An antioxidant found in green tea is at least 100 times more effective than vitamin C and 25 times better than vitamin E at protecting cells and their genetic material, DNA, from damage believed to be linked to cancer, heart disease and other potentially life-threatening illnesses, KU research shows.
The antioxidant, known as epigallocatechin gallate, or EGCG, carries twice the antioxidant punch of resveratrol, found in red wine, according to the study. EGCG also is present in black and oolong tea, although in lower concentrations.
Lester A. Mitscher, university distinguished professor of medicinal chemistry at KU, reported on the research today, Sept. 11, at the 214th American Chemical Spciety national meeting in Las Vegas. Delbert Shankel, KU professor emeritus of microbiology, and Segaran P. Pillai, a KU postdoctoral research scientist in medicinal chemistry, also participated in the research.
In recent years, several studies in animals and humans have suggested that green tea may help prevent certain human illnesses.
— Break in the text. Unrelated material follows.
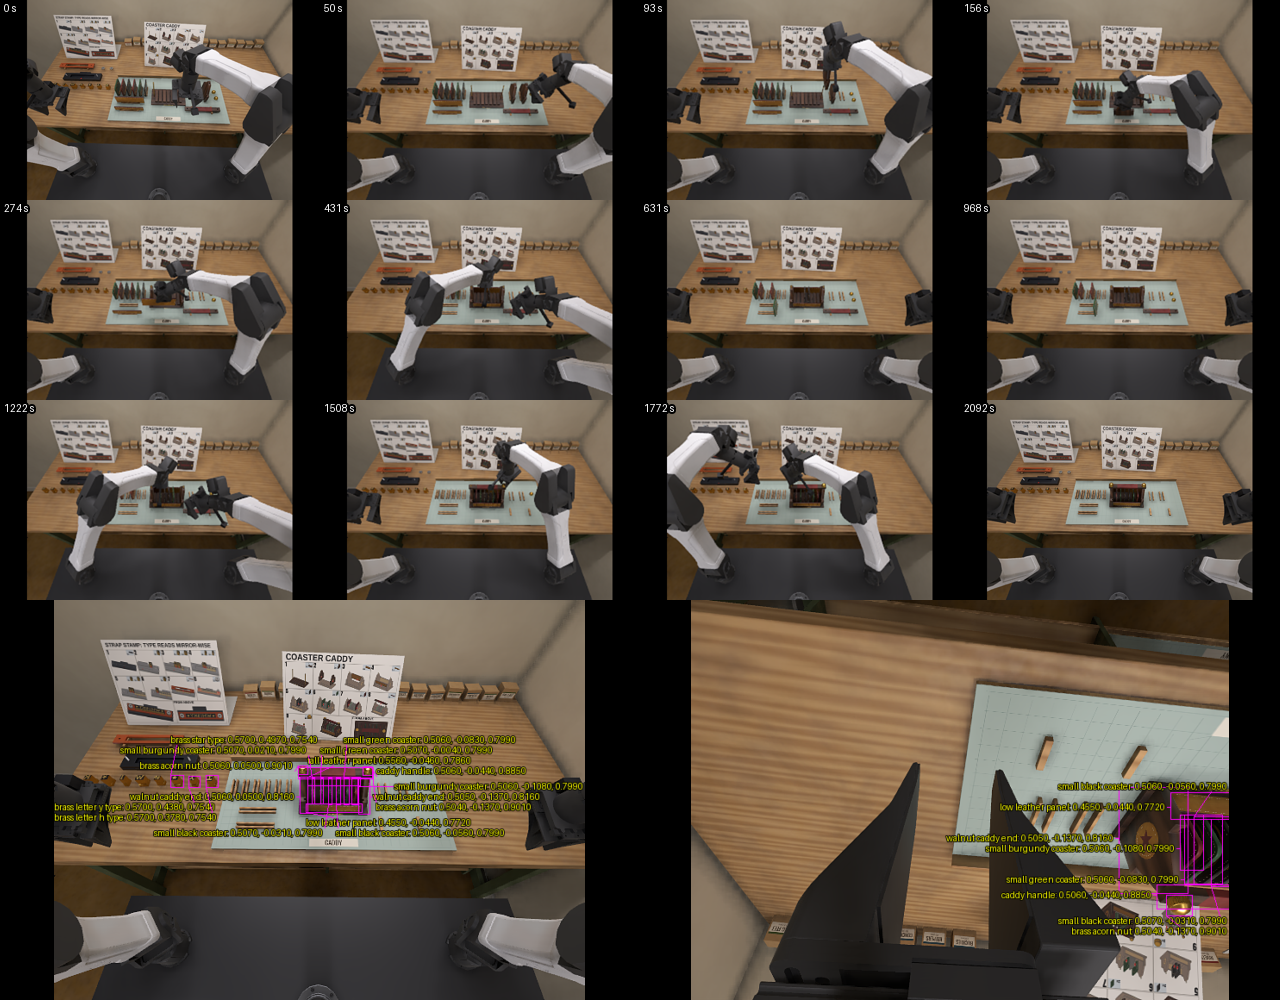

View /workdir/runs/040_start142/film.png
The KU research is believed to be the first to actually quantify the effectiveness of green tea's disease-fighting capabilities and measure it against other popular antioxidants. Antioxidants appear to help protect human cells from attack by free radicals, which are unstable molecules generated by the body.
"Our research shows that green tea contains a powerful antioxidant, known as epigallocatechin gallate or EGCG, that actually gets into cells to exert its protective effect," Mitscher says. "I'm not making any claims, but, used in conjunction with a healthful diet and exercise program, it's like an insurance policy. It increases your odds of avoiding or postponing diseases associated with free radicals."
Other protective antioxidants are also present in teas, although not in as great of amounts as EGCG is.
For the KU study, hundreds of samples of green, black and oolong tea and other known antioxidants were analyzed in varying doses, using a modified version of the Ames test. The test, developed by Bruce Ames, a University of California, Berkeley, researcher, is widely used to detect cellular mutations.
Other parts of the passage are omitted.